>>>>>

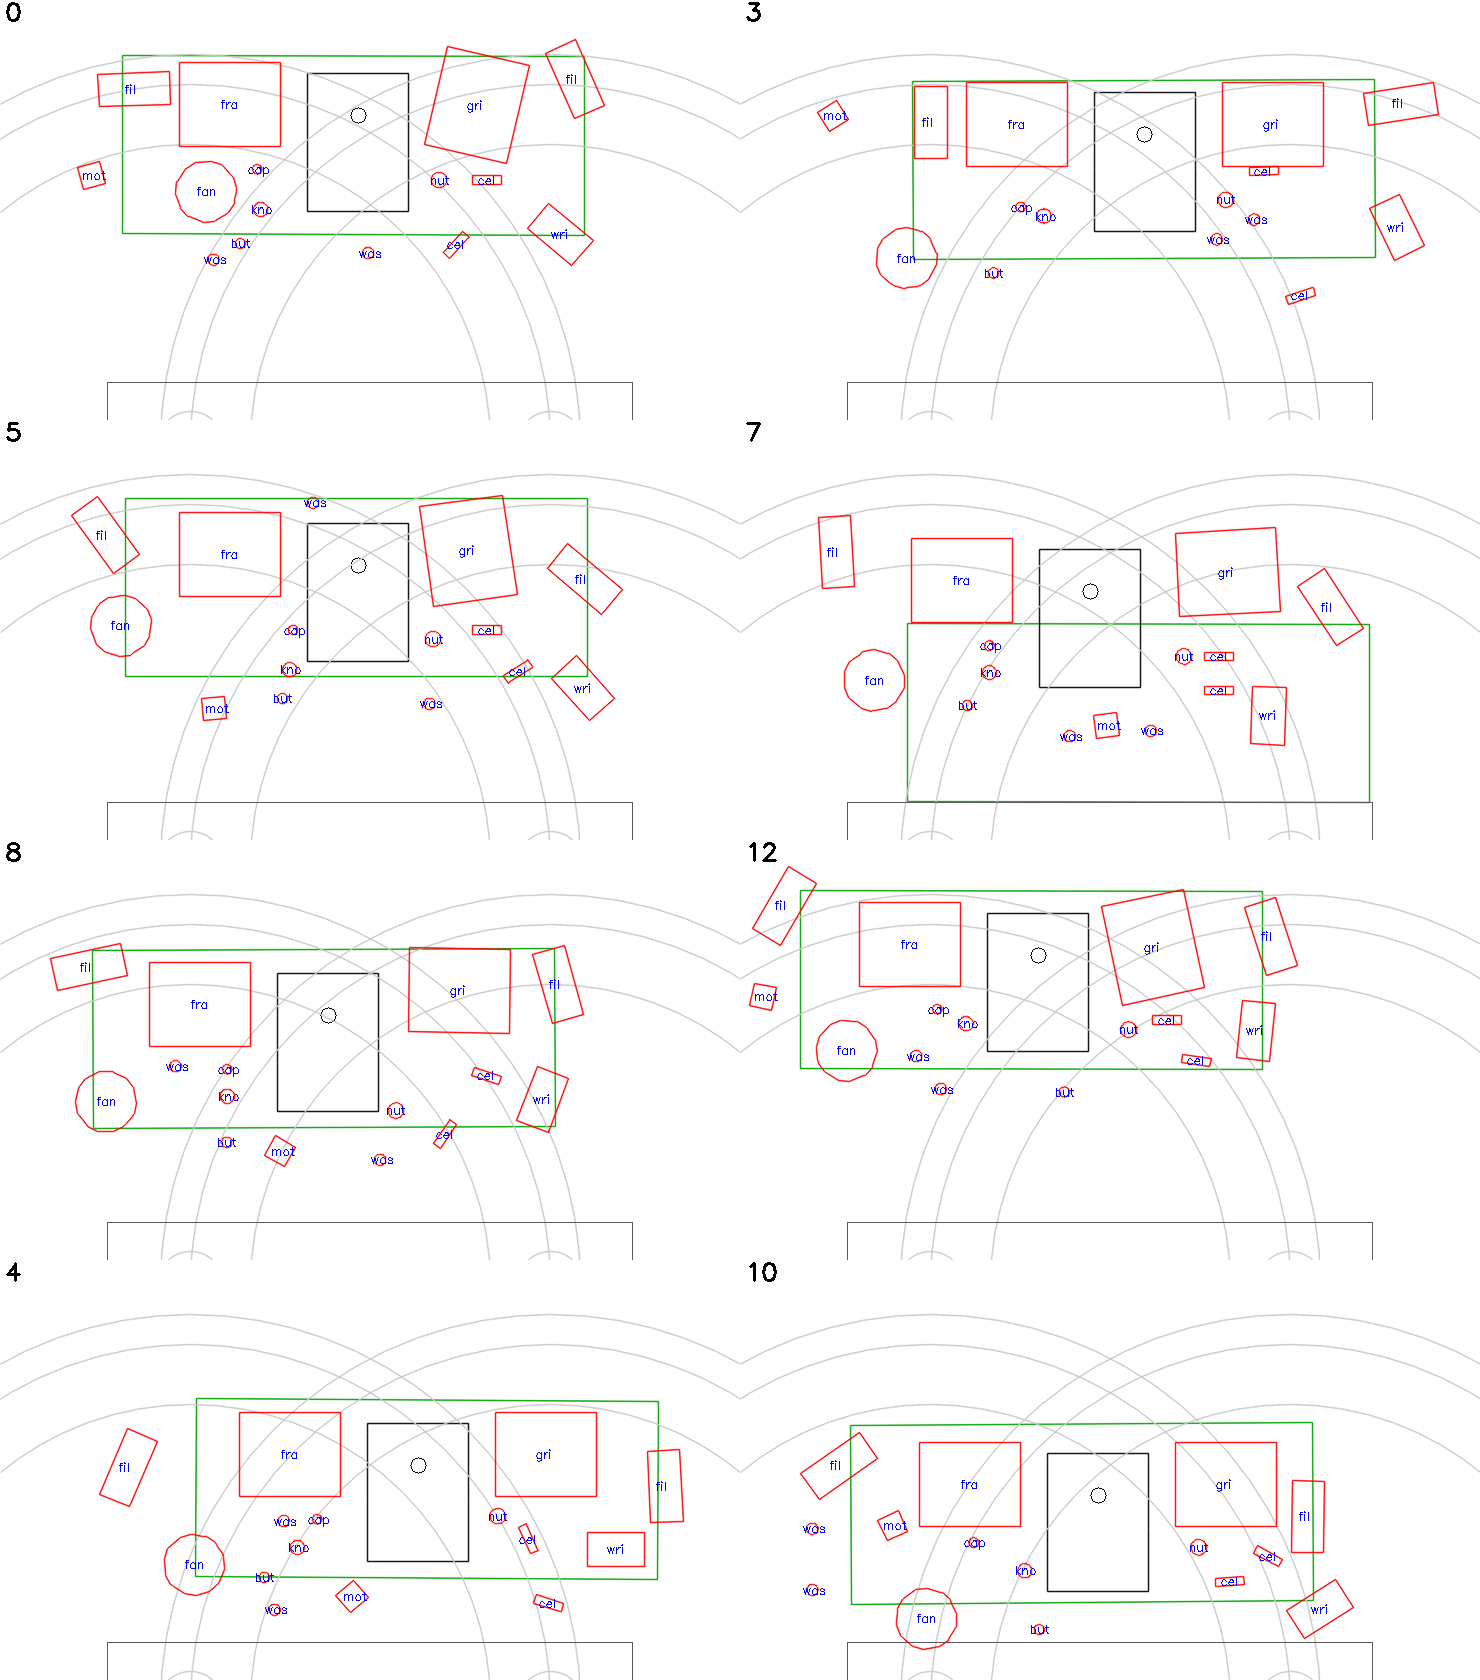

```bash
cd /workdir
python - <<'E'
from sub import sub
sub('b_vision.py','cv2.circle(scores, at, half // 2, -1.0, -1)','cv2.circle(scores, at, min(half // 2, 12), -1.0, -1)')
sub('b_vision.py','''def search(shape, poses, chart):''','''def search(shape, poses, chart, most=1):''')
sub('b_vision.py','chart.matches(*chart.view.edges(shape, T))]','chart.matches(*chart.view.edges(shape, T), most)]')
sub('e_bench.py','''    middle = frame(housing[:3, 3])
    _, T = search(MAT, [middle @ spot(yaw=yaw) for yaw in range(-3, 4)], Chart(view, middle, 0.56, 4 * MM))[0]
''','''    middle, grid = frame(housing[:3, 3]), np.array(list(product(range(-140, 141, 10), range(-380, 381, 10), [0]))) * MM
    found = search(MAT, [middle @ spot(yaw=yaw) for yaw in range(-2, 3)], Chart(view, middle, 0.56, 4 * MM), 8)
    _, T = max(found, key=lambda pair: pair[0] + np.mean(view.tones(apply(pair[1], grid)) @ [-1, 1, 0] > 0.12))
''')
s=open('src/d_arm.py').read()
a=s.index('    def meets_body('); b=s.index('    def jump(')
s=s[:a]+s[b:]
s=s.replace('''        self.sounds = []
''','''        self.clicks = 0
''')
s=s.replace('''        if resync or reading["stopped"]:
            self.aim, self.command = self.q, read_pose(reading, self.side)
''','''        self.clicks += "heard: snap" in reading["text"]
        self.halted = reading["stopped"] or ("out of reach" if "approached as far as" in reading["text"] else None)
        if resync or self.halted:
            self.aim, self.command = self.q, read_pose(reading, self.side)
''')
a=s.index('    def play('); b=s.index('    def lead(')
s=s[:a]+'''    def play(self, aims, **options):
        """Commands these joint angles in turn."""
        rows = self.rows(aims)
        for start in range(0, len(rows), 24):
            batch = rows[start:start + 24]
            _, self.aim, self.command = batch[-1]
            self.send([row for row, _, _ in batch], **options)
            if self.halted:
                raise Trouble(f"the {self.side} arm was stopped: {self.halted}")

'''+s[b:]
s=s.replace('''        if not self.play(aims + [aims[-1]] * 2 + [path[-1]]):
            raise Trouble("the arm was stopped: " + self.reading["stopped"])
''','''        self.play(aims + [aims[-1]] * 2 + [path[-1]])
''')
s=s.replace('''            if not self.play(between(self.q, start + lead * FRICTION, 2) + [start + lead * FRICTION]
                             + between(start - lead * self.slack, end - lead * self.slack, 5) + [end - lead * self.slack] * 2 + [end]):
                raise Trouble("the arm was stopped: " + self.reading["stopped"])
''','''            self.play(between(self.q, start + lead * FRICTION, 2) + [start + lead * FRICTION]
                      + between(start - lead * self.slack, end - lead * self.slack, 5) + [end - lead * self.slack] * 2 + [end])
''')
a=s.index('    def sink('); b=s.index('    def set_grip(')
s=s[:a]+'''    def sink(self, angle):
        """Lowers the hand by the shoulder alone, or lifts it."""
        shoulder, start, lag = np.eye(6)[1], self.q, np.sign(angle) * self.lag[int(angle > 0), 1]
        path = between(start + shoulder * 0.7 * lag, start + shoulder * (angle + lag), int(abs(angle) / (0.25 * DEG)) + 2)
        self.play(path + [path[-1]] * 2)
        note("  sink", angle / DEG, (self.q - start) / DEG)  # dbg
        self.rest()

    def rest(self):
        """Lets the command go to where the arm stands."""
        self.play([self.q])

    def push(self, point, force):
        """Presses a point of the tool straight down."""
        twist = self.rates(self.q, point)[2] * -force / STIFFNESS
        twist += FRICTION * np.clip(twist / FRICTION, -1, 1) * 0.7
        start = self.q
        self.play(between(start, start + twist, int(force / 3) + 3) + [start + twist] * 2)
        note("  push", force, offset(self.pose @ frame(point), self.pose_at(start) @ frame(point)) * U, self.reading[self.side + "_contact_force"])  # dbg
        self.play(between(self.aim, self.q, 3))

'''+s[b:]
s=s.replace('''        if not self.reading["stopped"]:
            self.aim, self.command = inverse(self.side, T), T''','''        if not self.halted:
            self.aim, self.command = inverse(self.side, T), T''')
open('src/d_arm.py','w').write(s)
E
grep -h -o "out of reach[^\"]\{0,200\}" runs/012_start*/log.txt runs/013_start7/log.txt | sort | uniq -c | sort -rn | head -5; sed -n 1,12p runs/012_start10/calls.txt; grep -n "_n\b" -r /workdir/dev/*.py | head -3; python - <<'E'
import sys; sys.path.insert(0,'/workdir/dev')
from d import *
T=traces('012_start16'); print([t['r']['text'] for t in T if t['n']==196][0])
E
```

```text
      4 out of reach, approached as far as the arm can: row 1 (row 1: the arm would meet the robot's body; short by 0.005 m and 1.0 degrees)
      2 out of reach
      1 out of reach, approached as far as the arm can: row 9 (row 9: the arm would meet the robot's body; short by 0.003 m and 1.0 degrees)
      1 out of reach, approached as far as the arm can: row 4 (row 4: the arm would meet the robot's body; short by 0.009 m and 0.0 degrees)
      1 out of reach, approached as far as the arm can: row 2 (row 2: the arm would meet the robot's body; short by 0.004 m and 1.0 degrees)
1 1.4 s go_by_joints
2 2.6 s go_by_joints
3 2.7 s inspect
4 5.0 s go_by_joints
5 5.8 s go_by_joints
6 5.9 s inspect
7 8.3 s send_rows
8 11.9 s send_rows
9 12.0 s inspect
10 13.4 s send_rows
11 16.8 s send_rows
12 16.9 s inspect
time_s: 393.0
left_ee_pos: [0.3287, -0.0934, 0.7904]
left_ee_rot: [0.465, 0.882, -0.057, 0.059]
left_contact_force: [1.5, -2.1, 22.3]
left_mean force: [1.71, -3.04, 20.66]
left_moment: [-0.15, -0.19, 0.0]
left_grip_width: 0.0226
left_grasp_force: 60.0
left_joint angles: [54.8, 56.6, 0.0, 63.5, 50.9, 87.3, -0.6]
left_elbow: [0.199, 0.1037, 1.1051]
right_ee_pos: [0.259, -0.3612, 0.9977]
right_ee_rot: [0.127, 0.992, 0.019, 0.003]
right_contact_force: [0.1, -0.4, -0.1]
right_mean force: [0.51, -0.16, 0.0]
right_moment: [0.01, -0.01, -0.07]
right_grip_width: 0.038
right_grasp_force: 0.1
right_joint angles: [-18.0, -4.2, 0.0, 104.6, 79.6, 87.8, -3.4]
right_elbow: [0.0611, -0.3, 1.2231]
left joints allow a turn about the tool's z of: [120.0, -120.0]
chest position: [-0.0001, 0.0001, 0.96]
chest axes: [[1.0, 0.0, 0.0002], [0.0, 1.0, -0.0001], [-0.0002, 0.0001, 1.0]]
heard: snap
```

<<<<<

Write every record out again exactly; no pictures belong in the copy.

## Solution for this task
```bash
cd /workdir
python - <<'E'
from sub import sub
sub('b_vision.py','cv2.circle(scores, at, half // 2, -1.0, -1)','cv2.circle(scores, at, min(half // 2, 12), -1.0, -1)')
sub('b_vision.py','''def search(shape, poses, chart):''','''def search(shape, poses, chart, most=1):''')
sub('b_vision.py','chart.matches(*chart.view.edges(shape, T))]','chart.matches(*chart.view.edges(shape, T), most)]')
sub('e_bench.py','''    middle = frame(housing[:3, 3])
    _, T = search(MAT, [middle @ spot(yaw=yaw) for yaw in range(-3, 4)], Chart(view, middle, 0.56, 4 * MM))[0]
''','''    middle, grid = frame(housing[:3, 3]), np.array(list(product(range(-140, 141, 10), range(-380, 381, 10), [0]))) * MM
    found = search(MAT, [middle @ spot(yaw=yaw) for yaw in range(-2, 3)], Chart(view, middle, 0.56, 4 * MM), 8)
    _, T = max(found, key=lambda pair: pair[0] + np.mean(view.tones(apply(pair[1], grid)) @ [-1, 1, 0] > 0.12))
''')
s=open('src/d_arm.py').read()
a=s.index('    def meets_body('); b=s.index('    def jump(')
s=s[:a]+s[b:]
s=s.replace('''        self.sounds = []
''','''        self.clicks = 0
''')
s=s.replace('''        if resync or reading["stopped"]:
            self.aim, self.command = self.q, read_pose(reading, self.side)
''','''        self.clicks += "heard: snap" in reading["text"]
        self.halted = reading["stopped"] or ("out of reach" if "approached as far as" in reading["text"] else None)
        if resync or self.halted:
            self.aim, self.command = self.q, read_pose(reading, self.side)
''')
a=s.index('    def play('); b=s.index('    def lead(')
s=s[:a]+'''    def play(self, aims, **options):
        """Commands these joint angles in turn."""
        rows = self.rows(aims)
        for start in range(0, len(rows), 24):
            batch = rows[start:start + 24]
            _, self.aim, self.command = batch[-1]
            self.send([row for row, _, _ in batch], **options)
            if self.halted:
                raise Trouble(f"the {self.side} arm was stopped: {self.halted}")

'''+s[b:]
s=s.replace('''        if not self.play(aims + [aims[-1]] * 2 + [path[-1]]):
            raise Trouble("the arm was stopped: " + self.reading["stopped"])
''','''        self.play(aims + [aims[-1]] * 2 + [path[-1]])
''')
s=s.replace('''            if not self.play(between(self.q, start + lead * FRICTION, 2) + [start + lead * FRICTION]
                             + between(start - lead * self.slack, end - lead * self.slack, 5) + [end - lead * self.slack] * 2 + [end]):
                raise Trouble("the arm was stopped: " + self.reading["stopped"])
''','''            self.play(between(self.q, start + lead * FRICTION, 2) + [start + lead * FRICTION]
                      + between(start - lead * self.slack, end - lead * self.slack, 5) + [end - lead * self.slack] * 2 + [end])
''')
a=s.index('    def sink('); b=s.index('    def set_grip(')
s=s[:a]+'''    def sink(self, angle):
        """Lowers the hand by the shoulder alone, or lifts it."""
        shoulder, start, lag = np.eye(6)[1], self.q, np.sign(angle) * self.lag[int(angle > 0), 1]
        path = between(start + shoulder * 0.7 * lag, start + shoulder * (angle + lag), int(abs(angle) / (0.25 * DEG)) + 2)
        self.play(path + [path[-1]] * 2)
        note("  sink", angle / DEG, (self.q - start) / DEG)  # dbg
        self.rest()

    def rest(self):
        """Lets the command go to where the arm stands."""
        self.play([self.q])

    def push(self, point, force):
        """Presses a point of the tool straight down."""
        twist = self.rates(self.q, point)[2] * -force / STIFFNESS
        twist += FRICTION * np.clip(twist / FRICTION, -1, 1) * 0.7
        start = self.q
        self.play(between(start, start + twist, int(force / 3) + 3) + [start + twist] * 2)
        note("  push", force, offset(self.pose @ frame(point), self.pose_at(start) @ frame(point)) * U, self.reading[self.side + "_contact_force"])  # dbg
        self.play(between(self.aim, self.q, 3))

'''+s[b:]
s=s.replace('''        if not self.reading["stopped"]:
            self.aim, self.command = inverse(self.side, T), T''','''        if not self.halted:
            self.aim, self.command = inverse(self.side, T), T''')
open('src/d_arm.py','w').write(s)
E
grep -h -o "out of reach[^\"]\{0,200\}" runs/012_start*/log.txt runs/013_start7/log.txt | sort | uniq -c | sort -rn | head -5; sed -n 1,12p runs/012_start10/calls.txt; grep -n "_n\b" -r /workdir/dev/*.py | head -3; python - <<'E'
import sys; sys.path.insert(0,'/workdir/dev')
from d import *
T=traces('012_start16'); print([t['r']['text'] for t in T if t['n']==196][0])
E
```

```text
      4 out of reach, approached as far as the arm can: row 1 (row 1: the arm would meet the robot's body; short by 0.005 m and 1.0 degrees)
      2 out of reach
      1 out of reach, approached as far as the arm can: row 9 (row 9: the arm would meet the robot's body; short by 0.003 m and 1.0 degrees)
      1 out of reach, approached as far as the arm can: row 4 (row 4: the arm would meet the robot's body; short by 0.009 m and 0.0 degrees)
      1 out of reach, approached as far as the arm can: row 2 (row 2: the arm would meet the robot's body; short by 0.004 m and 1.0 degrees)
1 1.4 s go_by_joints
2 2.6 s go_by_joints
3 2.7 s inspect
4 5.0 s go_by_joints
5 5.8 s go_by_joints
6 5.9 s inspect
7 8.3 s send_rows
8 11.9 s send_rows
9 12.0 s inspect
10 13.4 s send_rows
11 16.8 s send_rows
12 16.9 s inspect
time_s: 393.0
left_ee_pos: [0.3287, -0.0934, 0.7904]
left_ee_rot: [0.465, 0.882, -0.057, 0.059]
left_contact_force: [1.5, -2.1, 22.3]
left_mean force: [1.71, -3.04, 20.66]
left_moment: [-0.15, -0.19, 0.0]
left_grip_width: 0.0226
left_grasp_force: 60.0
left_joint angles: [54.8, 56.6, 0.0, 63.5, 50.9, 87.3, -0.6]
left_elbow: [0.199, 0.1037, 1.1051]
right_ee_pos: [0.259, -0.3612, 0.9977]
right_ee_rot: [0.127, 0.992, 0.019, 0.003]
right_contact_force: [0.1, -0.4, -0.1]
right_mean force: [0.51, -0.16, 0.0]
right_moment: [0.01, -0.01, -0.07]
right_grip_width: 0.038
right_grasp_force: 0.1
right_joint angles: [-18.0, -4.2, 0.0, 104.6, 79.6, 87.8, -3.4]
right_elbow: [0.0611, -0.3, 1.2231]
left joints allow a turn about the tool's z of: [120.0, -120.0]
chest position: [-0.0001, 0.0001, 0.96]
chest axes: [[1.0, 0.0, 0.0002], [0.0, 1.0, -0.0001], [-0.0002, 0.0001, 1.0]]
heard: snap
```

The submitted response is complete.